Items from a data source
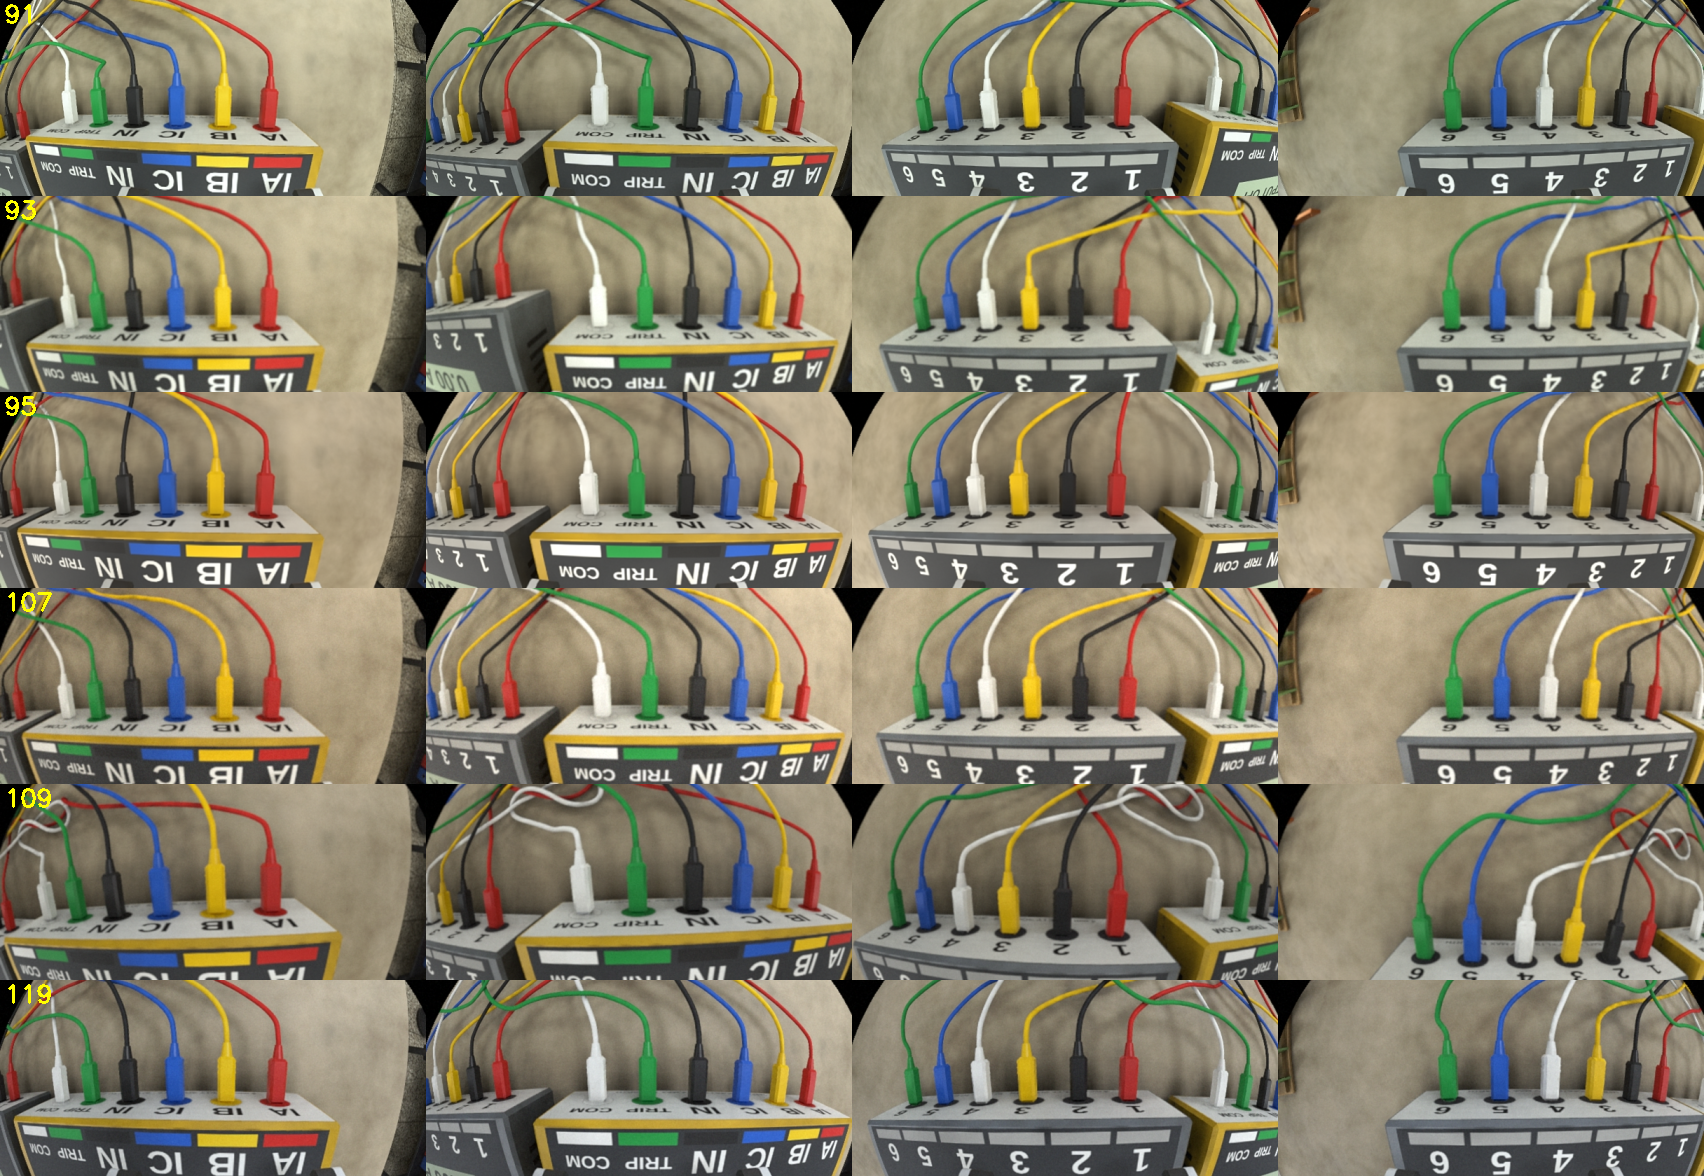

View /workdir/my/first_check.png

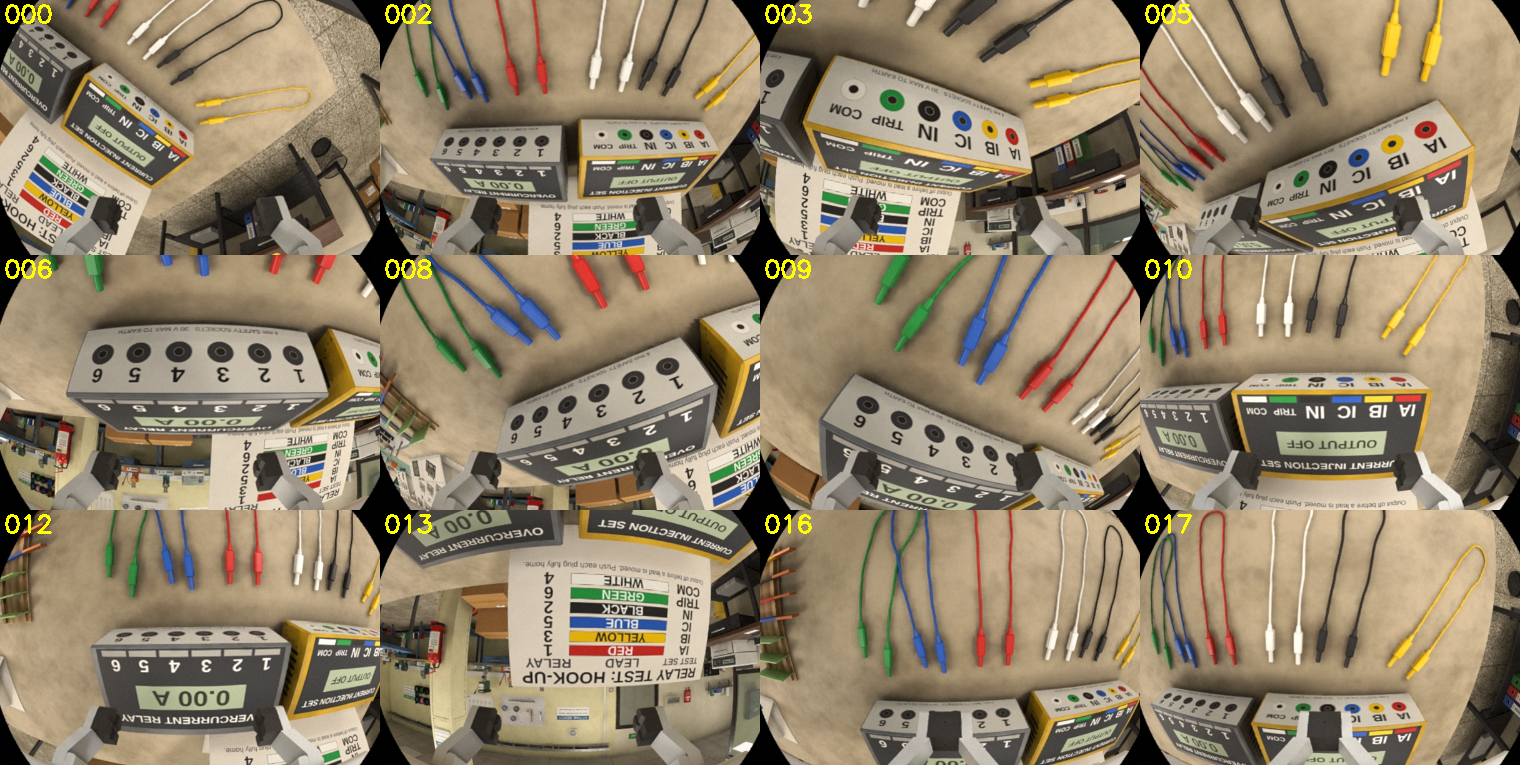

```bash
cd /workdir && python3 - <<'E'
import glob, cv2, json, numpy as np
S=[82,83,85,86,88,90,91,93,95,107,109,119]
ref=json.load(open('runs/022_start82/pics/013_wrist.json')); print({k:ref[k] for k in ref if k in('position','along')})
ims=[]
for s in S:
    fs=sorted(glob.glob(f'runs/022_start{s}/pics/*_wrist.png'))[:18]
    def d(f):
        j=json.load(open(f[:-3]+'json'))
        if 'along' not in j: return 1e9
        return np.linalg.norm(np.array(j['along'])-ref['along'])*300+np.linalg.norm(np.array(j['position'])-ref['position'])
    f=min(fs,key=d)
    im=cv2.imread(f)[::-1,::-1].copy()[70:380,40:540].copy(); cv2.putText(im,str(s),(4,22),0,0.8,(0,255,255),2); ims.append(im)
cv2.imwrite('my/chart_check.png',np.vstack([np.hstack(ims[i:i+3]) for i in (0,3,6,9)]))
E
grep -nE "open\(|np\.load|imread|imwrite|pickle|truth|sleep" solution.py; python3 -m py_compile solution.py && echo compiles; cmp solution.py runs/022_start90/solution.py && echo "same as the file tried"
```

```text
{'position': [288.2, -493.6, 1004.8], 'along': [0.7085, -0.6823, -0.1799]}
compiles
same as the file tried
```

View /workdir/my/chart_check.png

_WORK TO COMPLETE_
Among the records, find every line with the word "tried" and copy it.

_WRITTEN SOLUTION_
grep -nE "open\(|np\.load|imread|imwrite|pickle|truth|sleep" solution.py; python3 -m py_compile solution.py && echo compiles; cmp solution.py runs/022_start90/solution.py && echo "same as the file tried"
same as the file tried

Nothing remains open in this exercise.